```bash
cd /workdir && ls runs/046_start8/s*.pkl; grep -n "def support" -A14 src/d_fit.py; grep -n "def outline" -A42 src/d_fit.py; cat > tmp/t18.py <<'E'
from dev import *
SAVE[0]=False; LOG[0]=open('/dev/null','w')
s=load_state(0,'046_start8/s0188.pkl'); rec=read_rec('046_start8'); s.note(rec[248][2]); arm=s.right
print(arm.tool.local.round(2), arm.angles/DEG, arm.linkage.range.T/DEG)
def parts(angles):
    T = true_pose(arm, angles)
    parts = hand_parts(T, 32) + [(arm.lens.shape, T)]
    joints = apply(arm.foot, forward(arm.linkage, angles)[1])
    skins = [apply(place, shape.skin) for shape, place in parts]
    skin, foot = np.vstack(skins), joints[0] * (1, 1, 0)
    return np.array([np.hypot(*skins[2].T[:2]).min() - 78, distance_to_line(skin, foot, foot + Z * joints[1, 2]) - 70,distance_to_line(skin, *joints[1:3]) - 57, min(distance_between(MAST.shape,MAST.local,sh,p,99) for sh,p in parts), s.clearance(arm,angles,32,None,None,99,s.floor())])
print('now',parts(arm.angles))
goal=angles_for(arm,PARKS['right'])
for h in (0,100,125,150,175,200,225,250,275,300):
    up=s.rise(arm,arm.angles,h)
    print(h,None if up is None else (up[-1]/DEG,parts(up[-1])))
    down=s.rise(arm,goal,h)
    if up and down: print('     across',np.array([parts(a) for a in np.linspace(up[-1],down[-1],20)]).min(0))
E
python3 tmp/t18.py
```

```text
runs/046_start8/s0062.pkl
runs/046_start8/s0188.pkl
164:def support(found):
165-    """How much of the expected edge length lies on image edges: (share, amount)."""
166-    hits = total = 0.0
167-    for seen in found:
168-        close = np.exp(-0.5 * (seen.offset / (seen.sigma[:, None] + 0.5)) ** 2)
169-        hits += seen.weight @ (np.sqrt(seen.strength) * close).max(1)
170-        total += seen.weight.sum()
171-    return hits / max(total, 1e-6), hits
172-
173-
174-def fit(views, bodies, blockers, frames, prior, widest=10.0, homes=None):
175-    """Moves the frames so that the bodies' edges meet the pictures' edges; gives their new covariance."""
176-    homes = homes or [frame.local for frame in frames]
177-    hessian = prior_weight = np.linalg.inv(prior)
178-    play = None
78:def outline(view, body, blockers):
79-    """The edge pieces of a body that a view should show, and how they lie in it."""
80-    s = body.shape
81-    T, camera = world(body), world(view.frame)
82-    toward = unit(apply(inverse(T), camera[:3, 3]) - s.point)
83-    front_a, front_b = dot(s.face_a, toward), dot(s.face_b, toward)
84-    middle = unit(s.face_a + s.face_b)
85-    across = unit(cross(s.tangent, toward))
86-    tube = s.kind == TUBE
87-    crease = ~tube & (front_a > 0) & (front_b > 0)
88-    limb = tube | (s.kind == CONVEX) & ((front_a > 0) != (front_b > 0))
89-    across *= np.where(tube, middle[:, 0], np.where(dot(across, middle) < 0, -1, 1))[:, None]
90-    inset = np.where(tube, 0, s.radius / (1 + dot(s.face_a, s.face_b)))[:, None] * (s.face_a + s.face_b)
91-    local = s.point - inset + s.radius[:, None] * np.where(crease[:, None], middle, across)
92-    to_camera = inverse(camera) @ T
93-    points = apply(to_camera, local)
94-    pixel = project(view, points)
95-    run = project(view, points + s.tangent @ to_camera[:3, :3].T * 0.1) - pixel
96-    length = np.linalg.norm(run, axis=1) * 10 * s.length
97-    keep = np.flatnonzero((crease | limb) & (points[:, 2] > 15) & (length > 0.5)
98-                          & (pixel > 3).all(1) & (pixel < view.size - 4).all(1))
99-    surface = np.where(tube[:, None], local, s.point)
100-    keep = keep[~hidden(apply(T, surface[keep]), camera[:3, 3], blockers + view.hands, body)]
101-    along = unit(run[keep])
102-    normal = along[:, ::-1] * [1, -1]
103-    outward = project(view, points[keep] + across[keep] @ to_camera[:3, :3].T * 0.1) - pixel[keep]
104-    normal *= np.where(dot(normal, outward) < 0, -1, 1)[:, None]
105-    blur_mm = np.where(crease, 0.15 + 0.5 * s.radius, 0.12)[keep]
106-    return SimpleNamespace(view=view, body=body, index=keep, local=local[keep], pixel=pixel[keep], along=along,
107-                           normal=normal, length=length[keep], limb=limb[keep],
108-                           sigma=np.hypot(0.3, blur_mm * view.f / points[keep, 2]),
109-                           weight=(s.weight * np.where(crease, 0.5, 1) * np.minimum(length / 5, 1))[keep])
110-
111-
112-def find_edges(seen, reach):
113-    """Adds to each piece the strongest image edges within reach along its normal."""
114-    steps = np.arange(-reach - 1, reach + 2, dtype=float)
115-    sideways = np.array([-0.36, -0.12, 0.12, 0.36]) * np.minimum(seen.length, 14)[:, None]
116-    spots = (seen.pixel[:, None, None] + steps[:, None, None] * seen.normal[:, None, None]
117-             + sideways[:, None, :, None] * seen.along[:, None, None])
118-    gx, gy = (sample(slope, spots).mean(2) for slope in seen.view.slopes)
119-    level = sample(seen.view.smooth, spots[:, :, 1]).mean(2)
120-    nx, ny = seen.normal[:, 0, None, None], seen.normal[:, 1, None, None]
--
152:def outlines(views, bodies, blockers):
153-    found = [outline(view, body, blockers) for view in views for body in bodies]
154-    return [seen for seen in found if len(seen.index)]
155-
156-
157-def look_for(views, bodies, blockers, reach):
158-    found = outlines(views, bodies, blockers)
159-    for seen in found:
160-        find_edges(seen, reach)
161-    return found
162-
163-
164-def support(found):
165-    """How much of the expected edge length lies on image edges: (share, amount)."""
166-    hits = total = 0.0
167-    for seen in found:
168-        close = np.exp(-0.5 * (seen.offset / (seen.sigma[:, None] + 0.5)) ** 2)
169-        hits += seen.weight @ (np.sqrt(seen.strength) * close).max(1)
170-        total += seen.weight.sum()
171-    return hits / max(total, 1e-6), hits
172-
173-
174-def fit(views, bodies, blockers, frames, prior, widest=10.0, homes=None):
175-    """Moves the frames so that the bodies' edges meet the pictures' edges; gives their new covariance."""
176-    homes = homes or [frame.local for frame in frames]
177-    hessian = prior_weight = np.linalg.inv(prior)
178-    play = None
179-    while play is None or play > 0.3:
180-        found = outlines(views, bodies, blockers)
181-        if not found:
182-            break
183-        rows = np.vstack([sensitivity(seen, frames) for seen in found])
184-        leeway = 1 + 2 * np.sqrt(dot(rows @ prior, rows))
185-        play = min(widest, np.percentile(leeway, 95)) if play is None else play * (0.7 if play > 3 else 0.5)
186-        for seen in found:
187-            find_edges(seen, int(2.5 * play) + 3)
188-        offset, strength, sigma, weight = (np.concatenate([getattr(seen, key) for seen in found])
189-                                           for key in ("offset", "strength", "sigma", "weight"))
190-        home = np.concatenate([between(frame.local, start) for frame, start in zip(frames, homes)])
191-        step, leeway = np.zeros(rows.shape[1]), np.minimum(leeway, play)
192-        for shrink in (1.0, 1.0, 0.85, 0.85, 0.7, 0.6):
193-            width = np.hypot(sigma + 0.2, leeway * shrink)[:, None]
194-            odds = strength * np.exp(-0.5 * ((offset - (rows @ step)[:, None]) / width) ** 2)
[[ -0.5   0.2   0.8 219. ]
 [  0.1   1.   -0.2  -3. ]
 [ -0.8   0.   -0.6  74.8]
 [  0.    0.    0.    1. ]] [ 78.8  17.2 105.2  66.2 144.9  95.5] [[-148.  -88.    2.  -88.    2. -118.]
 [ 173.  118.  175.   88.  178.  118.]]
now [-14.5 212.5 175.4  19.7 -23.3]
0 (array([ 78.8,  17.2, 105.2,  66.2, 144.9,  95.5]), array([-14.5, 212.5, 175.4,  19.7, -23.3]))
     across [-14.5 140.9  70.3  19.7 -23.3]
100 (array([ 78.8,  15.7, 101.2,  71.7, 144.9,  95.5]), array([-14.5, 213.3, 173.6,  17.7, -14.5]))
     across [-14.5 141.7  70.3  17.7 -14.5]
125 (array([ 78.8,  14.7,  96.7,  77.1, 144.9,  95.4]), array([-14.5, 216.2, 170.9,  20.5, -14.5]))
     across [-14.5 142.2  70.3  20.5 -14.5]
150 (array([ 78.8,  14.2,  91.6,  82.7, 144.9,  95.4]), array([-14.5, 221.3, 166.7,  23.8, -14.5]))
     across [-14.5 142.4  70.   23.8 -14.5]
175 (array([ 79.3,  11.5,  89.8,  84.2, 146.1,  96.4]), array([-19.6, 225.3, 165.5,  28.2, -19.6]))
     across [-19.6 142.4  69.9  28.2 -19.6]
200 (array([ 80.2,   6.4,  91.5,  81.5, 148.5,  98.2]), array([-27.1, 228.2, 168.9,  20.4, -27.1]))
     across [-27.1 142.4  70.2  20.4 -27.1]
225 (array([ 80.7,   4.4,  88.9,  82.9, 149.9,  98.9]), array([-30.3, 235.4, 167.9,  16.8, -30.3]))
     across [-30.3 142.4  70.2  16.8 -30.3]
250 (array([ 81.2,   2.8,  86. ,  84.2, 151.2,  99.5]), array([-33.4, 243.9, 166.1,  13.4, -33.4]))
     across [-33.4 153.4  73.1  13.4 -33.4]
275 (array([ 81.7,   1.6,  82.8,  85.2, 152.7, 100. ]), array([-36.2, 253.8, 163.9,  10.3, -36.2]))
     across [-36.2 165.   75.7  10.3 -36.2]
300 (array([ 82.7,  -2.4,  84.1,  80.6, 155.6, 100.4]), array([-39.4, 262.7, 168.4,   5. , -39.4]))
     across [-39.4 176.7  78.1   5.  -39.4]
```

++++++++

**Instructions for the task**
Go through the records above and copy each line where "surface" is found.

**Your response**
99-    surface = np.where(tube[:, None], local, s.point)
100-    keep = keep[~hidden(apply(T, surface[keep]), camera[:3, 3], blockers + view.hands, body)]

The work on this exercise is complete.